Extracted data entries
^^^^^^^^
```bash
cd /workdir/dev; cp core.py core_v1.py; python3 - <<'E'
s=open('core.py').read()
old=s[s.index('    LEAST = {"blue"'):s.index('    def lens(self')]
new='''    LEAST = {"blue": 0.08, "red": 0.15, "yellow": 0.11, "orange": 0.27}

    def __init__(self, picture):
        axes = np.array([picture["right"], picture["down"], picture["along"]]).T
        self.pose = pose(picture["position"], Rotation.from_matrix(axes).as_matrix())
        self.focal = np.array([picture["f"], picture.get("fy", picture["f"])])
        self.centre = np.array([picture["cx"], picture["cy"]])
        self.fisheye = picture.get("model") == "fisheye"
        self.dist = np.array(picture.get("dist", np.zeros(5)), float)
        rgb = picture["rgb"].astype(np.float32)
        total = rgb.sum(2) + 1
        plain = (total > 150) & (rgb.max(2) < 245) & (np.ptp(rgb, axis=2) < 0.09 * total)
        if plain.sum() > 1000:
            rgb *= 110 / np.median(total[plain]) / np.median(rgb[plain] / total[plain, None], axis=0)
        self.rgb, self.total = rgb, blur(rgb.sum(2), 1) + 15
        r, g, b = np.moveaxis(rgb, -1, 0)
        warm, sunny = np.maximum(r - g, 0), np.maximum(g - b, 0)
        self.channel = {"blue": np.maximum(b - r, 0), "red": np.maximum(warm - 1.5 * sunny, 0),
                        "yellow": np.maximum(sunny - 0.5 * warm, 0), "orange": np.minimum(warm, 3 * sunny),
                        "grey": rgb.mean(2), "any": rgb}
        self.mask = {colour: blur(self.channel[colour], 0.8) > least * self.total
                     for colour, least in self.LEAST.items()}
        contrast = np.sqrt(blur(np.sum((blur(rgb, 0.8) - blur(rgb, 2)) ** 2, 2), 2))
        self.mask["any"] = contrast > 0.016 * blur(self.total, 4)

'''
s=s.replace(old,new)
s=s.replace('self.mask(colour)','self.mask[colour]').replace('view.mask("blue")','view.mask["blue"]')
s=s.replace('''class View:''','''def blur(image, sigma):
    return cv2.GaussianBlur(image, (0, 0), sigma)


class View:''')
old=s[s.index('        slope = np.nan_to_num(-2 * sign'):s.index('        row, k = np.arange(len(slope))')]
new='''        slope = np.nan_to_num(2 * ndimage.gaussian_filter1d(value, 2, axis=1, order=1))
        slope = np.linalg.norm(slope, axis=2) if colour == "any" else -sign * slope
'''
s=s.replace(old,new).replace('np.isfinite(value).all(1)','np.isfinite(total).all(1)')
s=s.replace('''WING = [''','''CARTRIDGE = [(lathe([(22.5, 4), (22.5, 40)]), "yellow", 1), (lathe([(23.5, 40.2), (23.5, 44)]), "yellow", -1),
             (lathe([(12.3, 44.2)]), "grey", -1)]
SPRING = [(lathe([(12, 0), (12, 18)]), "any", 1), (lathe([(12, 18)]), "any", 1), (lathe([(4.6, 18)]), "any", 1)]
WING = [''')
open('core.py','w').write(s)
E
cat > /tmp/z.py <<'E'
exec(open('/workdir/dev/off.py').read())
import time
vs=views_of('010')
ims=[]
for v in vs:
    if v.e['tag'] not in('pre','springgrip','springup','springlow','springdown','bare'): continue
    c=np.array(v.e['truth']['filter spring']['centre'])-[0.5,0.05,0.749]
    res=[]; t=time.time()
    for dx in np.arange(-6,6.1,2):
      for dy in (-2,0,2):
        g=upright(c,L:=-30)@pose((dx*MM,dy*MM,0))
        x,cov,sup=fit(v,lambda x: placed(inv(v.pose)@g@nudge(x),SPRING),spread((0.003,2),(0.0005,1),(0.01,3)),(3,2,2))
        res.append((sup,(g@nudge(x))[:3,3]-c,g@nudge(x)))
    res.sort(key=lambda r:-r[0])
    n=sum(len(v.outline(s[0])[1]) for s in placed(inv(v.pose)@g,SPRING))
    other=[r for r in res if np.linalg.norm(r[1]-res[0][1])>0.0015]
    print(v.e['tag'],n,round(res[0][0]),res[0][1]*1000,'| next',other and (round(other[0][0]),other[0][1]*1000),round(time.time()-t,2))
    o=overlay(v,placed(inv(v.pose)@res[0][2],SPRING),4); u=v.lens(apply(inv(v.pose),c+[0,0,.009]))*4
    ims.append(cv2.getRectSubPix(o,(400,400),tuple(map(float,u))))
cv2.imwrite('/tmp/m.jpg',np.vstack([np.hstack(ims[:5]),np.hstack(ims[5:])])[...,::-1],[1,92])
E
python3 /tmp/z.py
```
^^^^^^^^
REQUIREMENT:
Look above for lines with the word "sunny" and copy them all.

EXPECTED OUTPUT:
        warm, sunny = np.maximum(r - g, 0), np.maximum(g - b, 0)
        self.channel = {"blue": np.maximum(b - r, 0), "red": np.maximum(warm - 1.5 * sunny, 0),
                        "yellow": np.maximum(sunny - 0.5 * warm, 0), "orange": np.minimum(warm, 3 * sunny),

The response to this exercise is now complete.